The tool is much more pernicious. Nobody will cop to being a tool. Nobody wants to associate with a tool. But as commonly used (or as used by me), the word tool isn't applied to just any harmless dumbass. For one thing, only guys can be called tools. And there's something actually malevolently off-putting about the tool; he just tries too hard. The tool wears too much gel. He's waving around way too many glowsticks. He smirks in an especially creepy way right after he tells some gauche off-color joke. In short, the tool isn't just useless, he's useless *and* unctious. (Alternatively, the tool is useless and too earnest, like Luke the farmboy at the beginning of Star Wars.)

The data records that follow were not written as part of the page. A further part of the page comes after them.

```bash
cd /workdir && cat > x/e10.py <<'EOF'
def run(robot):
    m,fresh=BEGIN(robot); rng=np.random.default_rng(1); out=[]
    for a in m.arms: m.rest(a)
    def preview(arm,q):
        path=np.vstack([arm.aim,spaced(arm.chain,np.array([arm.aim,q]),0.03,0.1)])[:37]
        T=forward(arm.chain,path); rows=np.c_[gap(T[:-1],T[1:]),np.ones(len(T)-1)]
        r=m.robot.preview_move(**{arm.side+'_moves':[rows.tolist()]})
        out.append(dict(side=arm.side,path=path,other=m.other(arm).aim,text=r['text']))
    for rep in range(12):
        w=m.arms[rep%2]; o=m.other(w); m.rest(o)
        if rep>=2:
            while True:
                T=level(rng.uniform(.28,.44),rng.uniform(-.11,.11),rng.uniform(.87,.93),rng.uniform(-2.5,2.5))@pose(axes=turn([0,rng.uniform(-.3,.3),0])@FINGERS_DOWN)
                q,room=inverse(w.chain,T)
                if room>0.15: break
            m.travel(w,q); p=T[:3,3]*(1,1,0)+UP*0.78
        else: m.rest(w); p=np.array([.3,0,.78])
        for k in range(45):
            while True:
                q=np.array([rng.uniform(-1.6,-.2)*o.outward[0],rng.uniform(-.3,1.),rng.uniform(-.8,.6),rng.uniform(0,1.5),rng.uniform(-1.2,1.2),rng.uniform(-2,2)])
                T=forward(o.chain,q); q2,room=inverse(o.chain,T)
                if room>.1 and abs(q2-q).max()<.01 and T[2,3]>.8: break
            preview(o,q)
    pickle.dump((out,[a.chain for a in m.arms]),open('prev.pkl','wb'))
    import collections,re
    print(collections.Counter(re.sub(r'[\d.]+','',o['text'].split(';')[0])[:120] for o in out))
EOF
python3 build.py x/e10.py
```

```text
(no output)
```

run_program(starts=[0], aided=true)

Peter Gallagher's Real Estate King in American Beauty is a classic tool. Larry from Three's Company is something of a tool. The "devastating" Wallace Shawn from Woody Allen's Manhattan is probably the funniest example. The ultimate tool, though, is Ben Asslick, I mean, Affleck. Pretty much charisma-free and talentless, Asslick's stardom and way with the ladies have flummoxed all right-thinking men and women out there. One can't help but conclude, while watching Boring Ben summon that constipated brow-furrow look on screen, that this stiff frat-boy, this tool, just lucked into it.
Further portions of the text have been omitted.